Salt River Electric CEO Tim Sharp says, “We worked with Thai Summit’s Lexington builder to meet their deadline for the project that’s located in the Nelson County Industrial Park. East Kentucky Power, our generation and transmission co-op, expanded the Bluegrass Parkway substation and we built a new three-phase circuit, running it one-half mile to serve them.”

He says he expects the company’s energy load to be 2-2 ½ megawatts when fully operational, which would make it one of Salt River Electric’s top 20 customers.

“Thai Summit is a great addition to our community,” says Sharp. “They are a good business offering good-paying jobs, which will enable people to earn money, to buy things and contribute to the local economy—all things that help make a community successful.”

Auto industry jobs are considered especially valuable to state economies because of their especially high “multiplier effect.” From suppliers to restaurants feeding the workers, auto jobs spin off more economic activity and more jobs. A study prepared for KAIA by the University of Louisville’s Urban Studies Institute concluded that for every 100 jobs in light truck and utility vehicle manufacturing, a total of 424 jobs are supported in the broader economy.

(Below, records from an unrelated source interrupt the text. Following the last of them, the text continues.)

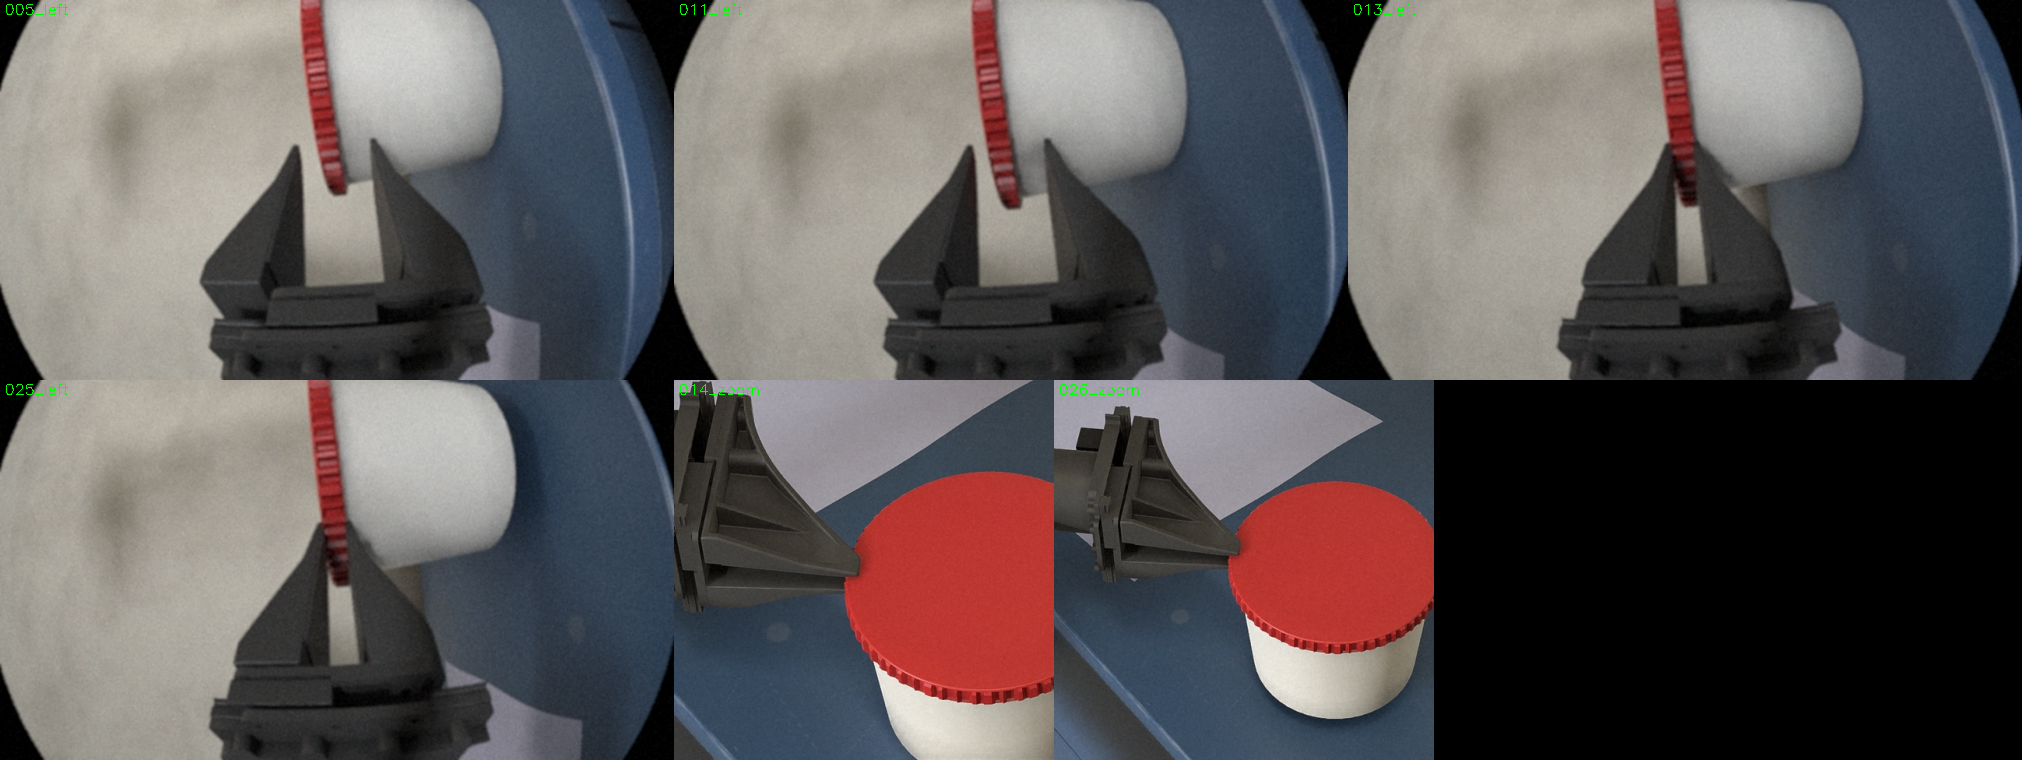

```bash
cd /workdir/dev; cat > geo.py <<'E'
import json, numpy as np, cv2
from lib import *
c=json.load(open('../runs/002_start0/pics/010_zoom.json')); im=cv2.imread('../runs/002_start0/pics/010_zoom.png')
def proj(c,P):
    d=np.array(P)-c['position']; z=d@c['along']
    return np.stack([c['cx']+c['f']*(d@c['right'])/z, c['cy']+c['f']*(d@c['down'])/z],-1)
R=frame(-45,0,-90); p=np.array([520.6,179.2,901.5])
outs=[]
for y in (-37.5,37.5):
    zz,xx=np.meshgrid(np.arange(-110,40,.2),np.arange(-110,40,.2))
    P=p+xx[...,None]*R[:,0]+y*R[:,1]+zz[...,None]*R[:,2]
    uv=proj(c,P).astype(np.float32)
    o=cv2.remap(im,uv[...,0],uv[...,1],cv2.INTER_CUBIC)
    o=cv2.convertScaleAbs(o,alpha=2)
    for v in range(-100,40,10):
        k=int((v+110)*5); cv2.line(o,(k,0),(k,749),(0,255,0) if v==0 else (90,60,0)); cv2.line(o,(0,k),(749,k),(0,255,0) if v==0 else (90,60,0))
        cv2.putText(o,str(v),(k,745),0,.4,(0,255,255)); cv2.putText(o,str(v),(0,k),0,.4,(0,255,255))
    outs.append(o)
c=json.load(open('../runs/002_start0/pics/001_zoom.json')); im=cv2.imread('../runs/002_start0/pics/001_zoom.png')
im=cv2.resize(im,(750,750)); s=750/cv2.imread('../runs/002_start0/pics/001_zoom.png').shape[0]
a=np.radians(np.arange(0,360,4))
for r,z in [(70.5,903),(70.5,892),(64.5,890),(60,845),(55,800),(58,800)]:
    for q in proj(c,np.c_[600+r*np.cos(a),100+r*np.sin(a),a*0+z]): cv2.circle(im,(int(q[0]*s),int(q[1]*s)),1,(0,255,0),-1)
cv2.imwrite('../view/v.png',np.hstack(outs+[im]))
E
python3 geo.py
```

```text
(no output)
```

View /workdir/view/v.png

GM also buys parts and supplies from 24 Kentucky businesses, each creating jobs of its own. Warren County—where Bowling Green is the county seat—hosts 28 automotive factories; three are expanding. Between January and September, Bilstein Cold Rolled Steel LP, Kobe Aluminum Automotive Products LLC and Lord Corp. announced $78.8 million in new money that is expected to create 209 jobs.

New employers are creating positions, too. In April 2017, Braidy Industries made a $1.3 billion commitment that Bevin says “has the potential to be as significant as any economic deal ever made in the history of Kentucky.” The plant, which will manufacture rolled aluminum for the automotive and aerospace industries, is projected to bring 550 new jobs to Greenup County.

State and local dignitaries and business leaders ceremonially break ground on the Thai Summit plant in Bardstown, Kentucky. Photo: Nelson County Economic Development Agency

Challenges remain 

“The challenge we have in our state … is workforce,” Tatman says. “We have so many open jobs, but we’ve spent the last two generations telling American youth that the only path to success is to go to college and get a degree and go to work in an office.” After years of saying “don’t work in manufacturing because it’s dirty, dark and dangerous,” Tatman says jobs now sit open statewide, waiting for people to work them. In southern Kentucky, for example, there are currently 5,500 unfilled positions.

“The challenge is finding those who are unemployed, underemployed, retiring veterans or high school students and convincing them that these jobs that we have in manufacturing are good, high-paying jobs with good benefits—and they’re in places where people grew up,” he says. “If I go to any of those (automotive) manufacturers, in most cases they’ll tell me that the biggest problem they’ve got is finding qualified workers.”